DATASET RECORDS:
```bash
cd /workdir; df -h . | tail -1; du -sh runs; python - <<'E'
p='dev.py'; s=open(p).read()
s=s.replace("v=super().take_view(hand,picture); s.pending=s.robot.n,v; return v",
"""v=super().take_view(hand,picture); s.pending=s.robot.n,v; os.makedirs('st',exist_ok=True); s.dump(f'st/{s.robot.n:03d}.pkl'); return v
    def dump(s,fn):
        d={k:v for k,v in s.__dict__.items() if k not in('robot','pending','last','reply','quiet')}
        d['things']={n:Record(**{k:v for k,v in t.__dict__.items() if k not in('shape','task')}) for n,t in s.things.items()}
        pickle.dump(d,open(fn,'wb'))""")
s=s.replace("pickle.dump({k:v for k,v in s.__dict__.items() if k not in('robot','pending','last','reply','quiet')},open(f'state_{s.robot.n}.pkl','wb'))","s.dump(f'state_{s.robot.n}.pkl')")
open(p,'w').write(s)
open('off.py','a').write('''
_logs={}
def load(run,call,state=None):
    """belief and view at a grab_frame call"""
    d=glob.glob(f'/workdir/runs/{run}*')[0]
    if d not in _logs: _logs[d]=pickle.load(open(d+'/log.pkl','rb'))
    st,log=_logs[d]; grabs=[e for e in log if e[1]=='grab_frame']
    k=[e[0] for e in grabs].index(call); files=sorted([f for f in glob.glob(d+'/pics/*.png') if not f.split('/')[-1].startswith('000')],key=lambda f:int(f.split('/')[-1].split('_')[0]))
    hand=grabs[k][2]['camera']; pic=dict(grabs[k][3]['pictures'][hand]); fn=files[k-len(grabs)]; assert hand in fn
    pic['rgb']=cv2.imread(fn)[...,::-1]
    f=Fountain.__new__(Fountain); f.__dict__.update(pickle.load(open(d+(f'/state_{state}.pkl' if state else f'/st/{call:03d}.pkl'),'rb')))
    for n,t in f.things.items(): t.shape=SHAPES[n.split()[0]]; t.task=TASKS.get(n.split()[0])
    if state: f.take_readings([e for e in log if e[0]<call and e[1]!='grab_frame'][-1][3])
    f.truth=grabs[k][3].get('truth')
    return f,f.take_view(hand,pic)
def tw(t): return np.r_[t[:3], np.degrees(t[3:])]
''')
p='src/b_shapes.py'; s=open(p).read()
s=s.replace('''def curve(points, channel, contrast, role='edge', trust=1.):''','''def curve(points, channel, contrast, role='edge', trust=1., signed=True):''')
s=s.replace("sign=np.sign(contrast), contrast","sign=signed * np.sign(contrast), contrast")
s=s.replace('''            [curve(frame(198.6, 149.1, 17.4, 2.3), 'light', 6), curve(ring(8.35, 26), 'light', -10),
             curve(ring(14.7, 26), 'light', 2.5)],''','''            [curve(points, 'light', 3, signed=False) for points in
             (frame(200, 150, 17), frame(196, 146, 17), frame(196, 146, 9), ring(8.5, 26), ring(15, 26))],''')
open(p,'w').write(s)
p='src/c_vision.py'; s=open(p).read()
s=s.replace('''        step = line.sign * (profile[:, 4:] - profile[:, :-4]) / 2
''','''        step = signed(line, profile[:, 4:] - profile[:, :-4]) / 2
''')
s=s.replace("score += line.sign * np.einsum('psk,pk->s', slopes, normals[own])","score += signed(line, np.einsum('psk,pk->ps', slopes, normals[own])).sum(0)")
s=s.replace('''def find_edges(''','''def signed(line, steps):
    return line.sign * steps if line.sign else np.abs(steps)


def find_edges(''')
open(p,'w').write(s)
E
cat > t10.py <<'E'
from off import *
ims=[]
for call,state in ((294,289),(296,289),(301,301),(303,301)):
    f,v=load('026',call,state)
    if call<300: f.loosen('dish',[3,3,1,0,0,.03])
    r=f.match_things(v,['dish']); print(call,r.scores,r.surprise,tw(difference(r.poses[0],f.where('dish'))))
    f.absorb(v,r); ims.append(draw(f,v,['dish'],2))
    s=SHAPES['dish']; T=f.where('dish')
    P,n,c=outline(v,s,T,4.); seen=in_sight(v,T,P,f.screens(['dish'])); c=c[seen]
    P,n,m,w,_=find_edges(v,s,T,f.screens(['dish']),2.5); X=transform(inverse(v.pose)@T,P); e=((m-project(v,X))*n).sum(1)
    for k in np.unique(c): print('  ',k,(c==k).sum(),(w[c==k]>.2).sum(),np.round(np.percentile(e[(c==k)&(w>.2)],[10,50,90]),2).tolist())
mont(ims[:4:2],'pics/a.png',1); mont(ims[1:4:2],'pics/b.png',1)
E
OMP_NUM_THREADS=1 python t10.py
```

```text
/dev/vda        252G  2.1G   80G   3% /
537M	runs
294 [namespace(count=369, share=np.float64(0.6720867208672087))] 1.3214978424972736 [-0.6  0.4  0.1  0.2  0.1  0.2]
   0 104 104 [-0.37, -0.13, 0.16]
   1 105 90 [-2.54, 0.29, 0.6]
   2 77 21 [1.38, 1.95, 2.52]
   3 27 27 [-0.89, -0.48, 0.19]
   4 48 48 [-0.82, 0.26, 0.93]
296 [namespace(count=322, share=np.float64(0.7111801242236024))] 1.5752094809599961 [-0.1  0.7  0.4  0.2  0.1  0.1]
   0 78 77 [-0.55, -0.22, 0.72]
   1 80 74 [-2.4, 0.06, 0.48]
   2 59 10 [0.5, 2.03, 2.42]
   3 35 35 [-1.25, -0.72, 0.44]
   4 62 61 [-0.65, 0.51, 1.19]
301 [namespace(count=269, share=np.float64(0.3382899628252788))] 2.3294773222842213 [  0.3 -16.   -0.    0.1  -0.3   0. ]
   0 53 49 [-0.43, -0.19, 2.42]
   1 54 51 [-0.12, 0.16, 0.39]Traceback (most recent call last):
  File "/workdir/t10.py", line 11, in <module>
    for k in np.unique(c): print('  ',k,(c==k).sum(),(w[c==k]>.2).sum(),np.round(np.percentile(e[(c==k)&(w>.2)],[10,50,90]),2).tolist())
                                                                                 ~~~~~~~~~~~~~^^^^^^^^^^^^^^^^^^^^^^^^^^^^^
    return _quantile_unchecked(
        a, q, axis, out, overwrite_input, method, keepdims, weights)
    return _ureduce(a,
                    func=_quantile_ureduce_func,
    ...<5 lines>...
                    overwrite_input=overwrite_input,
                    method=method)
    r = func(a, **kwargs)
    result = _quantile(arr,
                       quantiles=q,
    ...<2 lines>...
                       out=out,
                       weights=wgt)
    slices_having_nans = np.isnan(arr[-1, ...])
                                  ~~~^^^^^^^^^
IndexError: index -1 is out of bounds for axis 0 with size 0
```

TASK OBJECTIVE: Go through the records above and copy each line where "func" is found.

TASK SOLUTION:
                    func=_quantile_ureduce_func,
    r = func(a, **kwargs)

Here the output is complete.